我不知道这样的谈话对他们来说,效果如何。对于我,有时候就像临门一脚,一下子把我踢进深坑里。不管我之前在干什么,打过电话,我会陷入压抑。那种负面的气场会把我牢牢的抓住,我会难过的掉眼泪,我会夜里睡不着觉,我会夜里醒来再也睡不着,我大脑里会常常浮现我父母扭曲斥责的脸。有时候,我会有一种人在这儿,心在那儿的分裂感。

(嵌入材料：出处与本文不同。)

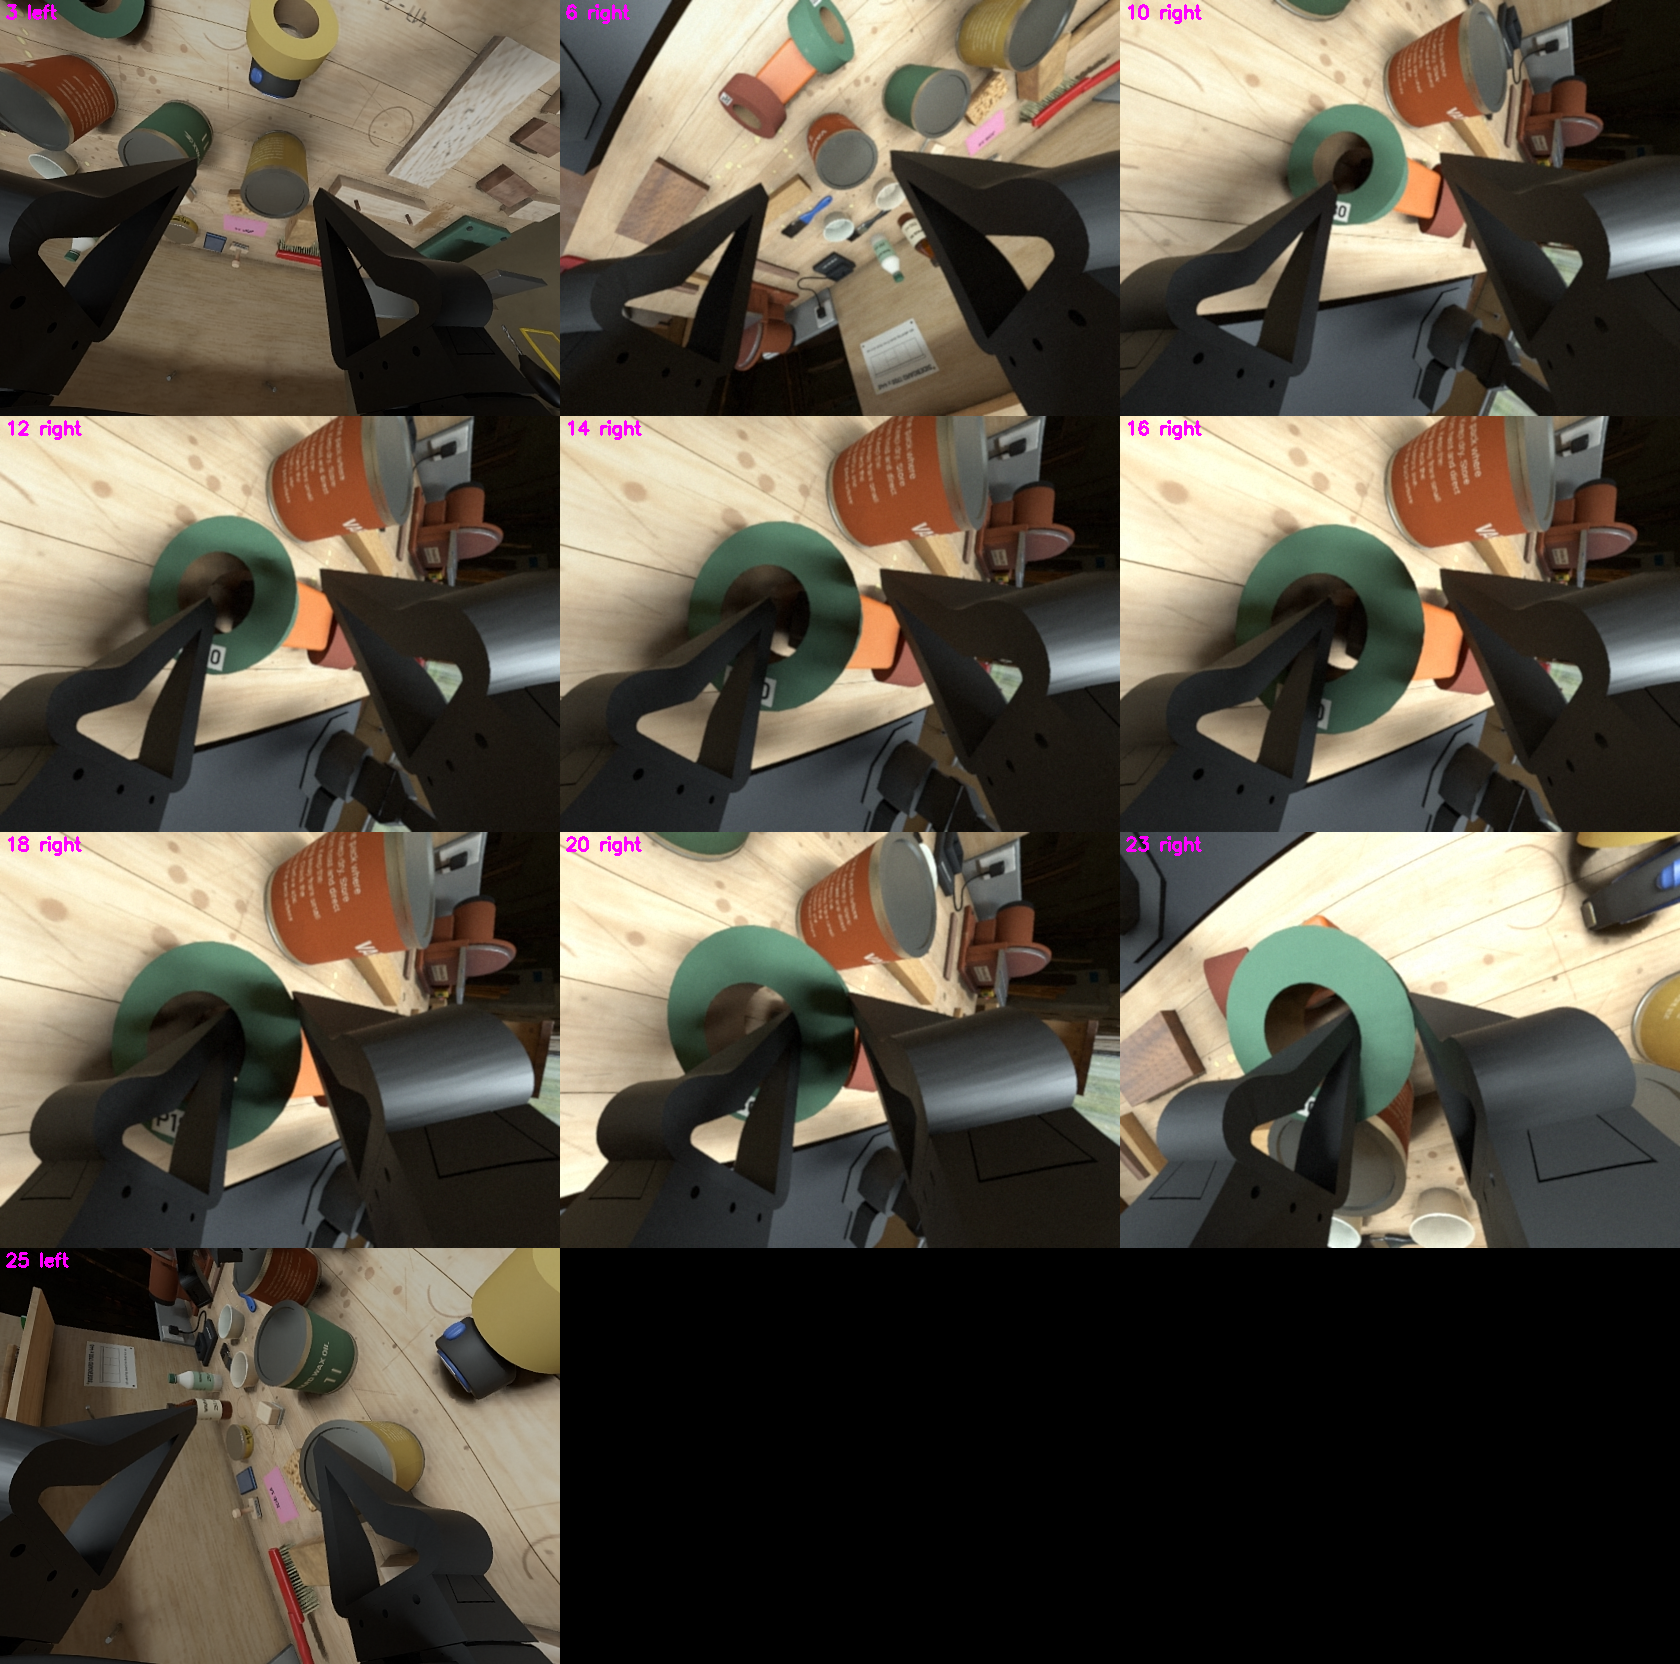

每每意识到这种情况,我就问自己,一定要这样吗?我能不能不受他们影响?我能不能不被他们的情绪所左右?我那么努力的学习工作,一点都没有让他们操过心,我一直努力孝敬他们,为什么他们一直不满意呢?我要怎么做才能让他们满意呢? 他们要是永远不满意我怎么办? 这样的思考会让我进入另外一个通道,一个我一个人永远也解不开的通道,但是至少在当时能让我从情感转移到理智。我的痛苦少了,但是我找不到答案。

还有一种情况,就是我主导了谈话。我劝他们接受保姆,劝他们不要那么扣锁,把钱花在自己身上。劝他们换一种活法,换一种思路。我给他们讲我在国外看到的老年人的生活状态,生活态度。这种时候,他们只是听着,偶尔表示同意,我更像是表演独角戏。表演结束,一切结束,我说过啥,他们丝毫没有印象。从此,我直到改变一个人的观念有多么难。我不再责怪他们过分省钱,我也不再劝说了,我自己觉得累了。苦口婆心,掏心窝对他们好的建议,他们全然不接受,只剩下我自己干着急。算了,我接受了人各有命,一个人一个命运,我动不了别人的因果。我改不了大势。

最后一种情况就是具体的事情,比如联系钟点工去家里面试,我了解面试的情况。我买了鱼发过去,我问鱼怎么样,还满意吗。这些个及其具体,操作层面上的事情,不多。通常交流的气场是很顺畅的,很平和的。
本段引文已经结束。